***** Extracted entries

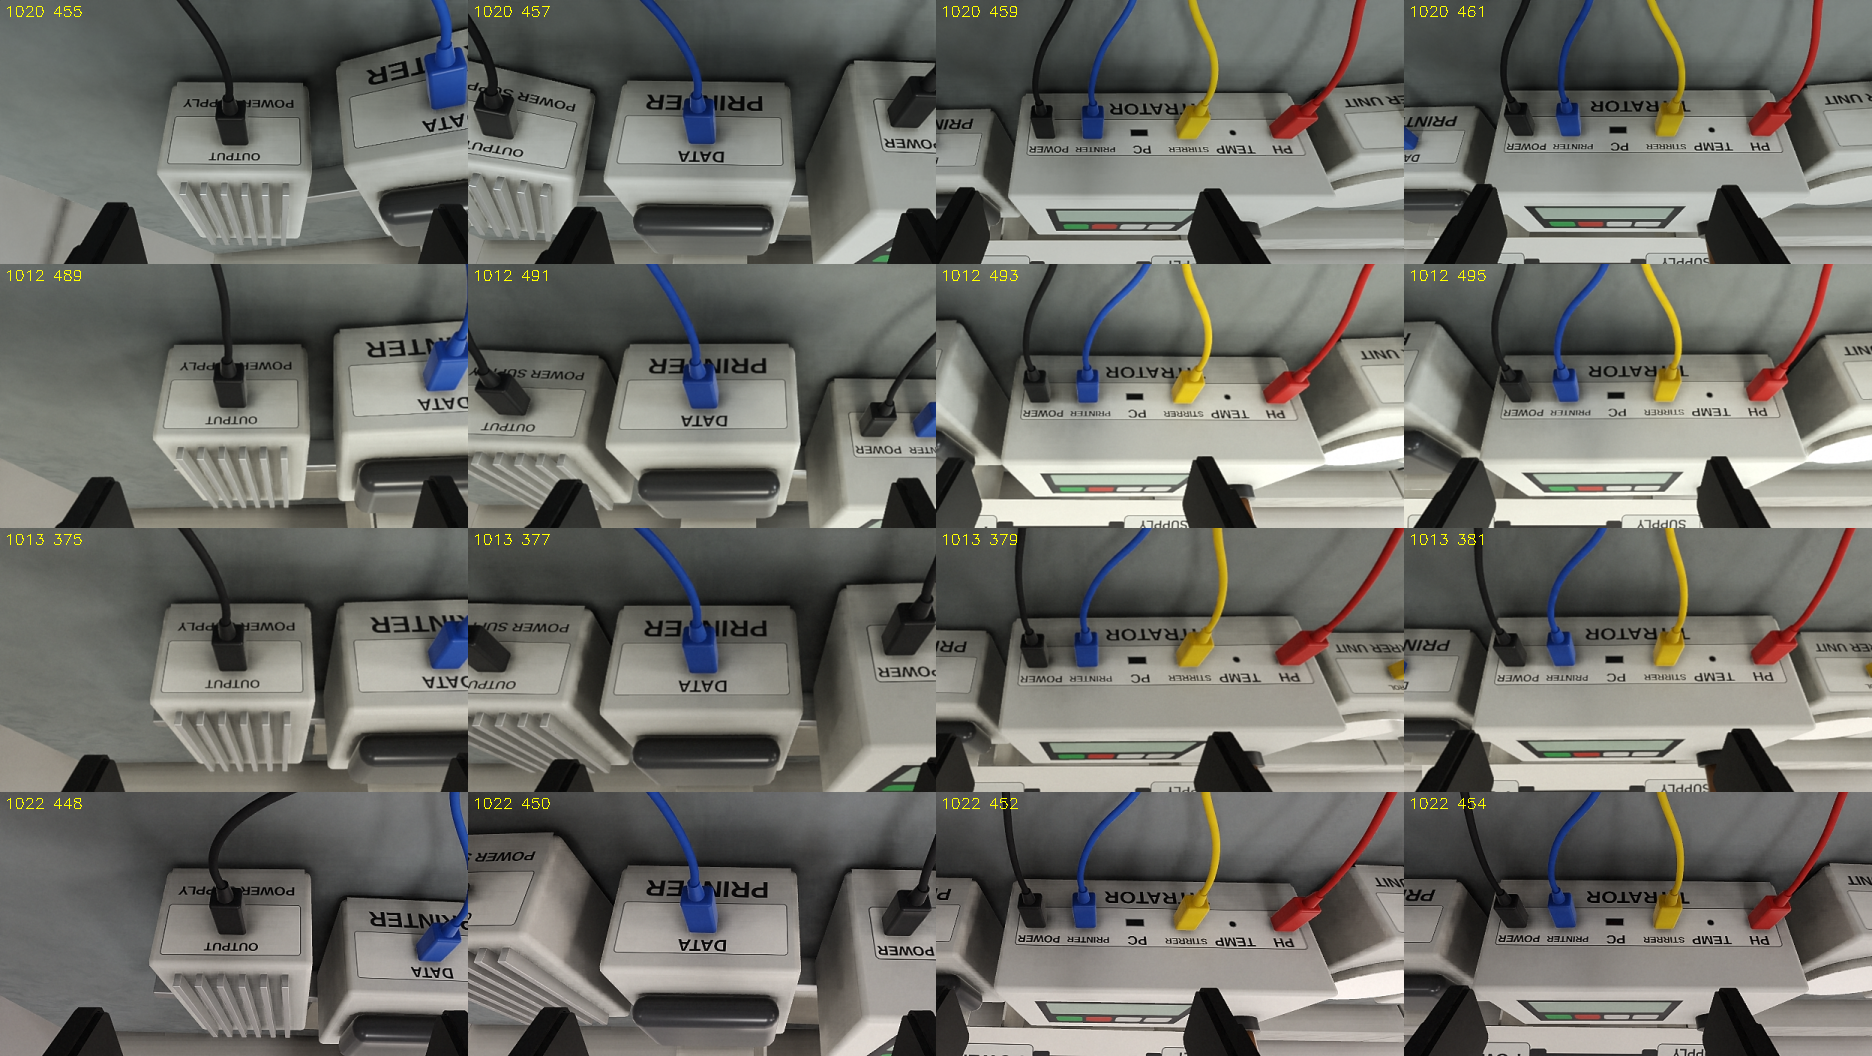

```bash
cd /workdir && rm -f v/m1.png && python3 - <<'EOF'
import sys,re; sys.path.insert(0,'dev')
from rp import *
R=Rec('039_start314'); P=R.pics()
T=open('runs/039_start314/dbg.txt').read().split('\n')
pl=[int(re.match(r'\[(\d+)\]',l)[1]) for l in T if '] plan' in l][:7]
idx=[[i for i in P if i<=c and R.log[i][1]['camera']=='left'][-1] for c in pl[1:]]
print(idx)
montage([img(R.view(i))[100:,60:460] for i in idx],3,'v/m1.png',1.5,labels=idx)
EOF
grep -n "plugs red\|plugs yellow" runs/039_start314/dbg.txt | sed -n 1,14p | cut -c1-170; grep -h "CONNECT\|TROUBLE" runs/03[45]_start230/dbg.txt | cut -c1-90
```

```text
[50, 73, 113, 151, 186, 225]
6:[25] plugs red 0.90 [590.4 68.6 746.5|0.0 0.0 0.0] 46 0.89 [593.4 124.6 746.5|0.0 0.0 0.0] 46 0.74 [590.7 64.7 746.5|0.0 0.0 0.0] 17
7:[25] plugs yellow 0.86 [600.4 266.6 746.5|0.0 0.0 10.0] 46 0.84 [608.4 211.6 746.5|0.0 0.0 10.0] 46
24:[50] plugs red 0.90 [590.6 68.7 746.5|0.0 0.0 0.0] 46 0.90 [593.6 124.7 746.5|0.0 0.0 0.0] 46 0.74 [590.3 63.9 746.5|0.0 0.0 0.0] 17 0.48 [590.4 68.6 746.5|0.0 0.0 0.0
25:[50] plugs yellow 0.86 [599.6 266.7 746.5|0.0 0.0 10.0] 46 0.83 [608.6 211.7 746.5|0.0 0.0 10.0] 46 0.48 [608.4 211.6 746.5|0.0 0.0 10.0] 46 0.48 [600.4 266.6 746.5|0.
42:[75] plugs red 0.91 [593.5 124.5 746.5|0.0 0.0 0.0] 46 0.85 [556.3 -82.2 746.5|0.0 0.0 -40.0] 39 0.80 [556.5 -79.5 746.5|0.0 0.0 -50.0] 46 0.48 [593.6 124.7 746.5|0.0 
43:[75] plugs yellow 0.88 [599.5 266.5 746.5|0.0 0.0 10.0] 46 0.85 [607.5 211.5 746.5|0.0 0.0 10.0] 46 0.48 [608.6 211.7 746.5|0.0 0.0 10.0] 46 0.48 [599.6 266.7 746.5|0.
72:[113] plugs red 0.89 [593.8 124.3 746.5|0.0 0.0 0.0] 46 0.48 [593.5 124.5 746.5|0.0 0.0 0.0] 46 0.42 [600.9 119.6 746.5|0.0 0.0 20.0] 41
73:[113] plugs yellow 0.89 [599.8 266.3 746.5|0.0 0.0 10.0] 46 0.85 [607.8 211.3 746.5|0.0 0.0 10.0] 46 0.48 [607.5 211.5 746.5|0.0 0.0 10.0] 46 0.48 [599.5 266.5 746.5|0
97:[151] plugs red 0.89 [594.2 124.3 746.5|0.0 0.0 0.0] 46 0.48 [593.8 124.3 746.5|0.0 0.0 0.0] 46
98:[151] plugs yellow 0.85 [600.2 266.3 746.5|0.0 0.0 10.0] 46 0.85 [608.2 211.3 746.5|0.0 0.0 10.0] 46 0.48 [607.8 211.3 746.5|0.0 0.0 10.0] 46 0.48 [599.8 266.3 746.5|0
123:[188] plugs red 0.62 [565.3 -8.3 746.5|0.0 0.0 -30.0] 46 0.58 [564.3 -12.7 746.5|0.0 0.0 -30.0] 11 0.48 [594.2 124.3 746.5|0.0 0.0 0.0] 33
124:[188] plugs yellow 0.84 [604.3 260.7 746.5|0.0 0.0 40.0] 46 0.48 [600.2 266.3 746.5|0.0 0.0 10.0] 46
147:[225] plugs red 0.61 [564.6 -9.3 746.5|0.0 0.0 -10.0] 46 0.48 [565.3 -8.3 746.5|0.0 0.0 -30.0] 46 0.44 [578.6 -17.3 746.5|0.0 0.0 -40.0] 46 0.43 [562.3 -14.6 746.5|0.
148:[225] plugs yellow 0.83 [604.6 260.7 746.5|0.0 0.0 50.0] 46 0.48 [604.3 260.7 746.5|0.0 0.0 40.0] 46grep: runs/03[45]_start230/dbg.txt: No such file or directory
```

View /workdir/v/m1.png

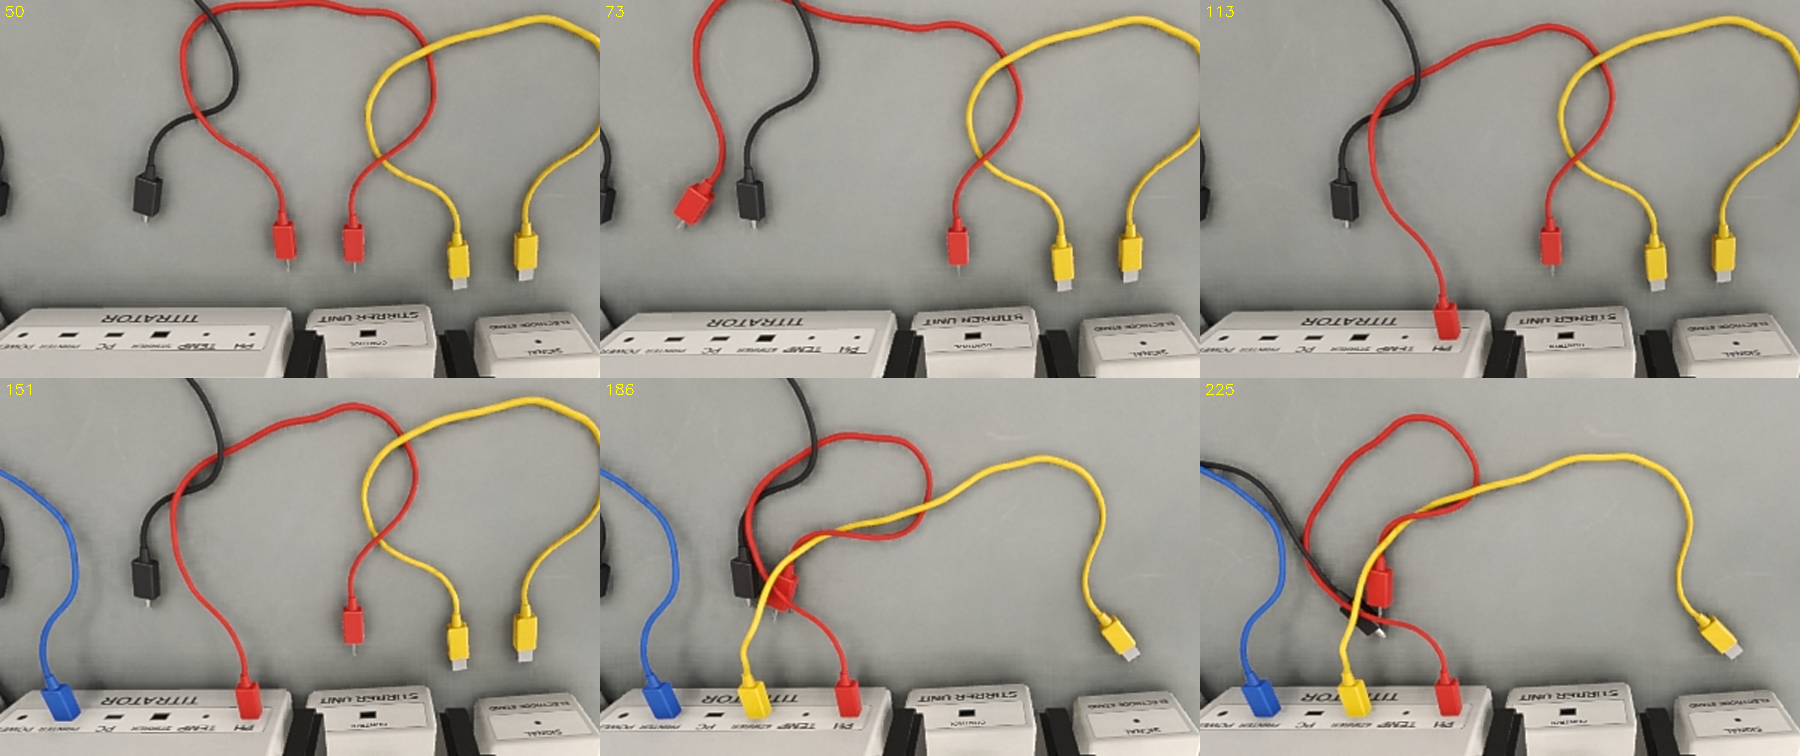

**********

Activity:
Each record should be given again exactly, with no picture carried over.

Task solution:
```bash
cd /workdir && rm -f v/m1.png && python3 - <<'EOF'
import sys,re; sys.path.insert(0,'dev')
from rp import *
R=Rec('039_start314'); P=R.pics()
T=open('runs/039_start314/dbg.txt').read().split('\n')
pl=[int(re.match(r'\[(\d+)\]',l)[1]) for l in T if '] plan' in l][:7]
idx=[[i for i in P if i<=c and R.log[i][1]['camera']=='left'][-1] for c in pl[1:]]
print(idx)
montage([img(R.view(i))[100:,60:460] for i in idx],3,'v/m1.png',1.5,labels=idx)
EOF
grep -n "plugs red\|plugs yellow" runs/039_start314/dbg.txt | sed -n 1,14p | cut -c1-170; grep -h "CONNECT\|TROUBLE" runs/03[45]_start230/dbg.txt | cut -c1-90
```

```text
[50, 73, 113, 151, 186, 225]
6:[25] plugs red 0.90 [590.4 68.6 746.5|0.0 0.0 0.0] 46 0.89 [593.4 124.6 746.5|0.0 0.0 0.0] 46 0.74 [590.7 64.7 746.5|0.0 0.0 0.0] 17
7:[25] plugs yellow 0.86 [600.4 266.6 746.5|0.0 0.0 10.0] 46 0.84 [608.4 211.6 746.5|0.0 0.0 10.0] 46
24:[50] plugs red 0.90 [590.6 68.7 746.5|0.0 0.0 0.0] 46 0.90 [593.6 124.7 746.5|0.0 0.0 0.0] 46 0.74 [590.3 63.9 746.5|0.0 0.0 0.0] 17 0.48 [590.4 68.6 746.5|0.0 0.0 0.0
25:[50] plugs yellow 0.86 [599.6 266.7 746.5|0.0 0.0 10.0] 46 0.83 [608.6 211.7 746.5|0.0 0.0 10.0] 46 0.48 [608.4 211.6 746.5|0.0 0.0 10.0] 46 0.48 [600.4 266.6 746.5|0.
42:[75] plugs red 0.91 [593.5 124.5 746.5|0.0 0.0 0.0] 46 0.85 [556.3 -82.2 746.5|0.0 0.0 -40.0] 39 0.80 [556.5 -79.5 746.5|0.0 0.0 -50.0] 46 0.48 [593.6 124.7 746.5|0.0 
43:[75] plugs yellow 0.88 [599.5 266.5 746.5|0.0 0.0 10.0] 46 0.85 [607.5 211.5 746.5|0.0 0.0 10.0] 46 0.48 [608.6 211.7 746.5|0.0 0.0 10.0] 46 0.48 [599.6 266.7 746.5|0.
72:[113] plugs red 0.89 [593.8 124.3 746.5|0.0 0.0 0.0] 46 0.48 [593.5 124.5 746.5|0.0 0.0 0.0] 46 0.42 [600.9 119.6 746.5|0.0 0.0 20.0] 41
73:[113] plugs yellow 0.89 [599.8 266.3 746.5|0.0 0.0 10.0] 46 0.85 [607.8 211.3 746.5|0.0 0.0 10.0] 46 0.48 [607.5 211.5 746.5|0.0 0.0 10.0] 46 0.48 [599.5 266.5 746.5|0
97:[151] plugs red 0.89 [594.2 124.3 746.5|0.0 0.0 0.0] 46 0.48 [593.8 124.3 746.5|0.0 0.0 0.0] 46
98:[151] plugs yellow 0.85 [600.2 266.3 746.5|0.0 0.0 10.0] 46 0.85 [608.2 211.3 746.5|0.0 0.0 10.0] 46 0.48 [607.8 211.3 746.5|0.0 0.0 10.0] 46 0.48 [599.8 266.3 746.5|0
123:[188] plugs red 0.62 [565.3 -8.3 746.5|0.0 0.0 -30.0] 46 0.58 [564.3 -12.7 746.5|0.0 0.0 -30.0] 11 0.48 [594.2 124.3 746.5|0.0 0.0 0.0] 33
124:[188] plugs yellow 0.84 [604.3 260.7 746.5|0.0 0.0 40.0] 46 0.48 [600.2 266.3 746.5|0.0 0.0 10.0] 46
147:[225] plugs red 0.61 [564.6 -9.3 746.5|0.0 0.0 -10.0] 46 0.48 [565.3 -8.3 746.5|0.0 0.0 -30.0] 46 0.44 [578.6 -17.3 746.5|0.0 0.0 -40.0] 46 0.43 [562.3 -14.6 746.5|0.
148:[225] plugs yellow 0.83 [604.6 260.7 746.5|0.0 0.0 50.0] 46 0.48 [604.3 260.7 746.5|0.0 0.0 40.0] 46grep: runs/03[45]_start230/dbg.txt: No such file or directory
```

View /workdir/v/m1.png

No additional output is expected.